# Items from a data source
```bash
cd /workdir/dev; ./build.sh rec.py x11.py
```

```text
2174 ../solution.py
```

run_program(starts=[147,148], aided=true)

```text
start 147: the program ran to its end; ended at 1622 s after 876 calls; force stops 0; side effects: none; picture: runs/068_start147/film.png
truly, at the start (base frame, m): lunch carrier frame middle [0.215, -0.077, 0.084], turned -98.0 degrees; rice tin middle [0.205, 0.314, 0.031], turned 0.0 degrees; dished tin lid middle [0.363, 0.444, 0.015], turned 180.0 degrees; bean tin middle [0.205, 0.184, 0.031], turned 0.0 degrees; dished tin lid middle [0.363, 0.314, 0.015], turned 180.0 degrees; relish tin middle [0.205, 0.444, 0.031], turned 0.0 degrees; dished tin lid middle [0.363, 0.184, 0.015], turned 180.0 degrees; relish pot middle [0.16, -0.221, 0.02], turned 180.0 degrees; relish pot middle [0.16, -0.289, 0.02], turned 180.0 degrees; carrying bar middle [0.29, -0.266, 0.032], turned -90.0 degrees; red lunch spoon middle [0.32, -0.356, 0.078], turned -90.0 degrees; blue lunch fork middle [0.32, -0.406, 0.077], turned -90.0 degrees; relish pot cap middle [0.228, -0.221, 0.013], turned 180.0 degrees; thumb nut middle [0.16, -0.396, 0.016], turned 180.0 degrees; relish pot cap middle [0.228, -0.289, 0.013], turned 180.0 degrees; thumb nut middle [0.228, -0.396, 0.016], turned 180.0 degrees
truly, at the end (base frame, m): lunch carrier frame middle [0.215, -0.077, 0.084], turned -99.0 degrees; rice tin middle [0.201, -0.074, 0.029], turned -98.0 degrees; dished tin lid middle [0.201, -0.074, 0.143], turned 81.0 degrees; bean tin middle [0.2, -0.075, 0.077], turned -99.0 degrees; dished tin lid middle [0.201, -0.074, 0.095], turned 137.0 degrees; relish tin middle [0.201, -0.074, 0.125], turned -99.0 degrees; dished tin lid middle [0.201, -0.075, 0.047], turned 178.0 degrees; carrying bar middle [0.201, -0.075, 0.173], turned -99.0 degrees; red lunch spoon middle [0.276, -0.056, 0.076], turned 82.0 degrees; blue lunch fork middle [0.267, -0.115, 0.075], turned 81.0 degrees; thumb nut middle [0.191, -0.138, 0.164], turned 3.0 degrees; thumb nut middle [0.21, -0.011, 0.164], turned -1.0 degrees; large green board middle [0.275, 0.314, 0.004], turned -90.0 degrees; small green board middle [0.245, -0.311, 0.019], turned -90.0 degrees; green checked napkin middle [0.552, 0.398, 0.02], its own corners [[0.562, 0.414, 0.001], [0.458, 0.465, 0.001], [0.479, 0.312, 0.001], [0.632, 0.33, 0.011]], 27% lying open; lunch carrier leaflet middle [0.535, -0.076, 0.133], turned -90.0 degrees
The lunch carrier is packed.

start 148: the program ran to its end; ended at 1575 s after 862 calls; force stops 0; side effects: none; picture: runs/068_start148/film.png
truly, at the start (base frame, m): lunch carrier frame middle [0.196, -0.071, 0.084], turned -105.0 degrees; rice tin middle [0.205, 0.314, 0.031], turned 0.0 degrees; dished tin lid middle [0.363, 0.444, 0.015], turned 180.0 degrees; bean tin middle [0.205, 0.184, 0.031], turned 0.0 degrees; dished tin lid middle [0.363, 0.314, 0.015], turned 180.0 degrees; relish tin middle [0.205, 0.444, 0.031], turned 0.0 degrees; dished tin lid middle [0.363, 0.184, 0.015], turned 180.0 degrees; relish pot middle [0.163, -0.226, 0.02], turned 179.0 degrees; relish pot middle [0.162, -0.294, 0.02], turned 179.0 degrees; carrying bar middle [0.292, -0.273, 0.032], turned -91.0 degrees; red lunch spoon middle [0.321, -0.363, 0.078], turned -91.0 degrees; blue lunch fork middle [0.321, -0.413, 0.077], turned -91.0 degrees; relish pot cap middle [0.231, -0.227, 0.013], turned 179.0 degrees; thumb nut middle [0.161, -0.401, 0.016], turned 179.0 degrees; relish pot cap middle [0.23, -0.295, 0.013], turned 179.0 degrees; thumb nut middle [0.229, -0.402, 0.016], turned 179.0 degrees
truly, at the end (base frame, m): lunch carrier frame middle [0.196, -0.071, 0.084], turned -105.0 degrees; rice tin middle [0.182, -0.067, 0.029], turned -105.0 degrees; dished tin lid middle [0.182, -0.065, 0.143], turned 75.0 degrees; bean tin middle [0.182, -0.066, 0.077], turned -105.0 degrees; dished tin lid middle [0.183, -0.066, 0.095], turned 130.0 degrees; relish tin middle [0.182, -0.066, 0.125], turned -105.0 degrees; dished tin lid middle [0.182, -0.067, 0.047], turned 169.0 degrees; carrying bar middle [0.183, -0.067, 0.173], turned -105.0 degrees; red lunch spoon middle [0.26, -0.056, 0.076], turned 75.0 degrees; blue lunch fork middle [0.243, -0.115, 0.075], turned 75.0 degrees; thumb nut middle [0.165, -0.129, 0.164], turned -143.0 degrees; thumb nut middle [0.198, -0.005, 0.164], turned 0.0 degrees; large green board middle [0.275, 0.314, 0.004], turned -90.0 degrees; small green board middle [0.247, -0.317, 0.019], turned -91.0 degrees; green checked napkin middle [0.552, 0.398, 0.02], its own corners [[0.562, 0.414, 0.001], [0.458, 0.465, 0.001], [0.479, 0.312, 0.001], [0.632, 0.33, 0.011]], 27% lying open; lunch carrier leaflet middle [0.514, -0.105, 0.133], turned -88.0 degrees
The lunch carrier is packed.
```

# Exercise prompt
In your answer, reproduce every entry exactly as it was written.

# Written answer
```bash
cd /workdir/dev; ./build.sh rec.py x11.py
```

```text
2174 ../solution.py
```

run_program(starts=[147,148], aided=true)

```text
start 147: the program ran to its end; ended at 1622 s after 876 calls; force stops 0; side effects: none; picture: runs/068_start147/film.png
truly, at the start (base frame, m): lunch carrier frame middle [0.215, -0.077, 0.084], turned -98.0 degrees; rice tin middle [0.205, 0.314, 0.031], turned 0.0 degrees; dished tin lid middle [0.363, 0.444, 0.015], turned 180.0 degrees; bean tin middle [0.205, 0.184, 0.031], turned 0.0 degrees; dished tin lid middle [0.363, 0.314, 0.015], turned 180.0 degrees; relish tin middle [0.205, 0.444, 0.031], turned 0.0 degrees; dished tin lid middle [0.363, 0.184, 0.015], turned 180.0 degrees; relish pot middle [0.16, -0.221, 0.02], turned 180.0 degrees; relish pot middle [0.16, -0.289, 0.02], turned 180.0 degrees; carrying bar middle [0.29, -0.266, 0.032], turned -90.0 degrees; red lunch spoon middle [0.32, -0.356, 0.078], turned -90.0 degrees; blue lunch fork middle [0.32, -0.406, 0.077], turned -90.0 degrees; relish pot cap middle [0.228, -0.221, 0.013], turned 180.0 degrees; thumb nut middle [0.16, -0.396, 0.016], turned 180.0 degrees; relish pot cap middle [0.228, -0.289, 0.013], turned 180.0 degrees; thumb nut middle [0.228, -0.396, 0.016], turned 180.0 degrees
truly, at the end (base frame, m): lunch carrier frame middle [0.215, -0.077, 0.084], turned -99.0 degrees; rice tin middle [0.201, -0.074, 0.029], turned -98.0 degrees; dished tin lid middle [0.201, -0.074, 0.143], turned 81.0 degrees; bean tin middle [0.2, -0.075, 0.077], turned -99.0 degrees; dished tin lid middle [0.201, -0.074, 0.095], turned 137.0 degrees; relish tin middle [0.201, -0.074, 0.125], turned -99.0 degrees; dished tin lid middle [0.201, -0.075, 0.047], turned 178.0 degrees; carrying bar middle [0.201, -0.075, 0.173], turned -99.0 degrees; red lunch spoon middle [0.276, -0.056, 0.076], turned 82.0 degrees; blue lunch fork middle [0.267, -0.115, 0.075], turned 81.0 degrees; thumb nut middle [0.191, -0.138, 0.164], turned 3.0 degrees; thumb nut middle [0.21, -0.011, 0.164], turned -1.0 degrees; large green board middle [0.275, 0.314, 0.004], turned -90.0 degrees; small green board middle [0.245, -0.311, 0.019], turned -90.0 degrees; green checked napkin middle [0.552, 0.398, 0.02], its own corners [[0.562, 0.414, 0.001], [0.458, 0.465, 0.001], [0.479, 0.312, 0.001], [0.632, 0.33, 0.011]], 27% lying open; lunch carrier leaflet middle [0.535, -0.076, 0.133], turned -90.0 degrees
The lunch carrier is packed.

start 148: the program ran to its end; ended at 1575 s after 862 calls; force stops 0; side effects: none; picture: runs/068_start148/film.png
truly, at the start (base frame, m): lunch carrier frame middle [0.196, -0.071, 0.084], turned -105.0 degrees; rice tin middle [0.205, 0.314, 0.031], turned 0.0 degrees; dished tin lid middle [0.363, 0.444, 0.015], turned 180.0 degrees; bean tin middle [0.205, 0.184, 0.031], turned 0.0 degrees; dished tin lid middle [0.363, 0.314, 0.015], turned 180.0 degrees; relish tin middle [0.205, 0.444, 0.031], turned 0.0 degrees; dished tin lid middle [0.363, 0.184, 0.015], turned 180.0 degrees; relish pot middle [0.163, -0.226, 0.02], turned 179.0 degrees; relish pot middle [0.162, -0.294, 0.02], turned 179.0 degrees; carrying bar middle [0.292, -0.273, 0.032], turned -91.0 degrees; red lunch spoon middle [0.321, -0.363, 0.078], turned -91.0 degrees; blue lunch fork middle [0.321, -0.413, 0.077], turned -91.0 degrees; relish pot cap middle [0.231, -0.227, 0.013], turned 179.0 degrees; thumb nut middle [0.161, -0.401, 0.016], turned 179.0 degrees; relish pot cap middle [0.23, -0.295, 0.013], turned 179.0 degrees; thumb nut middle [0.229, -0.402, 0.016], turned 179.0 degrees
truly, at the end (base frame, m): lunch carrier frame middle [0.196, -0.071, 0.084], turned -105.0 degrees; rice tin middle [0.182, -0.067, 0.029], turned -105.0 degrees; dished tin lid middle [0.182, -0.065, 0.143], turned 75.0 degrees; bean tin middle [0.182, -0.066, 0.077], turned -105.0 degrees; dished tin lid middle [0.183, -0.066, 0.095], turned 130.0 degrees; relish tin middle [0.182, -0.066, 0.125], turned -105.0 degrees; dished tin lid middle [0.182, -0.067, 0.047], turned 169.0 degrees; carrying bar middle [0.183, -0.067, 0.173], turned -105.0 degrees; red lunch spoon middle [0.26, -0.056, 0.076], turned 75.0 degrees; blue lunch fork middle [0.243, -0.115, 0.075], turned 75.0 degrees; thumb nut middle [0.165, -0.129, 0.164], turned -143.0 degrees; thumb nut middle [0.198, -0.005, 0.164], turned 0.0 degrees; large green board middle [0.275, 0.314, 0.004], turned -90.0 degrees; small green board middle [0.247, -0.317, 0.019], turned -91.0 degrees; green checked napkin middle [0.552, 0.398, 0.02], its own corners [[0.562, 0.414, 0.001], [0.458, 0.465, 0.001], [0.479, 0.312, 0.001], [0.632, 0.33, 0.011]], 27% lying open; lunch carrier leaflet middle [0.514, -0.105, 0.133], turned -88.0 degrees
The lunch carrier is packed.
```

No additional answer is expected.